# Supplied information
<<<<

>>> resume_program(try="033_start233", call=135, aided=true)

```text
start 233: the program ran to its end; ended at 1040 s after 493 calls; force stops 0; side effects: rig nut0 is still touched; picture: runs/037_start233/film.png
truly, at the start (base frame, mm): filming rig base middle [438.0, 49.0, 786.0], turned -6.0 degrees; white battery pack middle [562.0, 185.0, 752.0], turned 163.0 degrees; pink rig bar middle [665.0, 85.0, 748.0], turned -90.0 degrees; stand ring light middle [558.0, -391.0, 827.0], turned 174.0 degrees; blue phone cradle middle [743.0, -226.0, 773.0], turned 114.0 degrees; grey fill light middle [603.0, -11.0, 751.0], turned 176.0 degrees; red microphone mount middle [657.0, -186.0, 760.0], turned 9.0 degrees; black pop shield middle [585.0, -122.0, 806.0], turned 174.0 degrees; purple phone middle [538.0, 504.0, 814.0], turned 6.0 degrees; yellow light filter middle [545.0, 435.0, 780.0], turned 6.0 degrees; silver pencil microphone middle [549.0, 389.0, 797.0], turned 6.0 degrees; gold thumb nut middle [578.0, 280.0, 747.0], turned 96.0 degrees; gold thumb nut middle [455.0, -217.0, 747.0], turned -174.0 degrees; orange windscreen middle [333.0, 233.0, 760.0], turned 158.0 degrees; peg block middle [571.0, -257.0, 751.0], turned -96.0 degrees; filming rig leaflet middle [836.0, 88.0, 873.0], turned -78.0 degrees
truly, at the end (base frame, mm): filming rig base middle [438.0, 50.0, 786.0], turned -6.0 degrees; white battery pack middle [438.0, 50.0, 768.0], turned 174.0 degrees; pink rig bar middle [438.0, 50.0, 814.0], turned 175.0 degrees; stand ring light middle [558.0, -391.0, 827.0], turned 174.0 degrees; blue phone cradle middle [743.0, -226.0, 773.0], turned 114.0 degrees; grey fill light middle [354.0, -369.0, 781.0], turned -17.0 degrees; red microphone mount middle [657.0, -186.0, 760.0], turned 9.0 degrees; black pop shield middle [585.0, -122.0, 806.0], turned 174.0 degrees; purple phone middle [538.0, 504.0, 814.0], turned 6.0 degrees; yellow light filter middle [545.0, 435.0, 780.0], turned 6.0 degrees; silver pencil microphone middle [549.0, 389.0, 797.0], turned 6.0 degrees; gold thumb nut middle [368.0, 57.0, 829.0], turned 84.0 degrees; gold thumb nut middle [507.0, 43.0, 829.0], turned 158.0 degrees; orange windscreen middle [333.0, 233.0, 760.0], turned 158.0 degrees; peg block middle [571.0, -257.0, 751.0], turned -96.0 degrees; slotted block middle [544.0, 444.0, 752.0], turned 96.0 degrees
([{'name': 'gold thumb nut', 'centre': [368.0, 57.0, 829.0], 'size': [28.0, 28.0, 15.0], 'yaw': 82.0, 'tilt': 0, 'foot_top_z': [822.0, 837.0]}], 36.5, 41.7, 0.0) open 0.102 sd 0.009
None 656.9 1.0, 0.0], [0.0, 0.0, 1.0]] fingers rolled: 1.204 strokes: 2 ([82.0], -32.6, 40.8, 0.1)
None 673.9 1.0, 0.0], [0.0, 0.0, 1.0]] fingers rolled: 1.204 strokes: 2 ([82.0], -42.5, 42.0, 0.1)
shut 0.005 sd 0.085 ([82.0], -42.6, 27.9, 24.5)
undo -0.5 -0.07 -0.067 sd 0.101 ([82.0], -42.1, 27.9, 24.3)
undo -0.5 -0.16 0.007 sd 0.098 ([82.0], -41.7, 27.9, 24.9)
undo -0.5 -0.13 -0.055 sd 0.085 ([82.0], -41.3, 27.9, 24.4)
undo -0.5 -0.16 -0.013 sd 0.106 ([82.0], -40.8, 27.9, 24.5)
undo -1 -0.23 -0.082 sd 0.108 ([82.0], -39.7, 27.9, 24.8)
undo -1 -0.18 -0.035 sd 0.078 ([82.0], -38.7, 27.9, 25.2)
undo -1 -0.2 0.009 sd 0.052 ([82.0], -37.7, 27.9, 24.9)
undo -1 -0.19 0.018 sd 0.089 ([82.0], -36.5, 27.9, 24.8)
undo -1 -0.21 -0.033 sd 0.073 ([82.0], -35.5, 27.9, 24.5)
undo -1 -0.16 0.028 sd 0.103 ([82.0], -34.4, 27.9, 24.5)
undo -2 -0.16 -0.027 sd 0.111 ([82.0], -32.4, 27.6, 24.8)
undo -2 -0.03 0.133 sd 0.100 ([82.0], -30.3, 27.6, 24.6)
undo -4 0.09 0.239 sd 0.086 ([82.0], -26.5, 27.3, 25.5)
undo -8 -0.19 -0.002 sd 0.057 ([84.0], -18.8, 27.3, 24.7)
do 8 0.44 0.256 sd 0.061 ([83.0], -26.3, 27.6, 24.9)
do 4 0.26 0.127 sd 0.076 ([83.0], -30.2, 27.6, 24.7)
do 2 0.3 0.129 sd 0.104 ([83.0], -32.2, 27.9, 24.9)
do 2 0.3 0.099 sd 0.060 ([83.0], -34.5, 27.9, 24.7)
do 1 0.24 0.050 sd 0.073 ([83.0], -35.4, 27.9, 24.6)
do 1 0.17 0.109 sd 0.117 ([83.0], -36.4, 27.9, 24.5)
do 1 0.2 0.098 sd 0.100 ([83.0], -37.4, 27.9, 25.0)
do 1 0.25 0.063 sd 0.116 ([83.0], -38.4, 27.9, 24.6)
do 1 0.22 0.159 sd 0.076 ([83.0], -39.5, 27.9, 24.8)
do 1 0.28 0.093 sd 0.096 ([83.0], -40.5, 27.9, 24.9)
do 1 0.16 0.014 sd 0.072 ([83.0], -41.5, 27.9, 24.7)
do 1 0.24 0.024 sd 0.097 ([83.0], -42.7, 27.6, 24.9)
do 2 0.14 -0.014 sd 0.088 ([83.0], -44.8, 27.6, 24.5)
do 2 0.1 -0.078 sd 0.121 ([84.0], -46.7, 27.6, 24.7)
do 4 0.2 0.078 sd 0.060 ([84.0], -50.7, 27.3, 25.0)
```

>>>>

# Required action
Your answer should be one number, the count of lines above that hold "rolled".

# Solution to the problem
2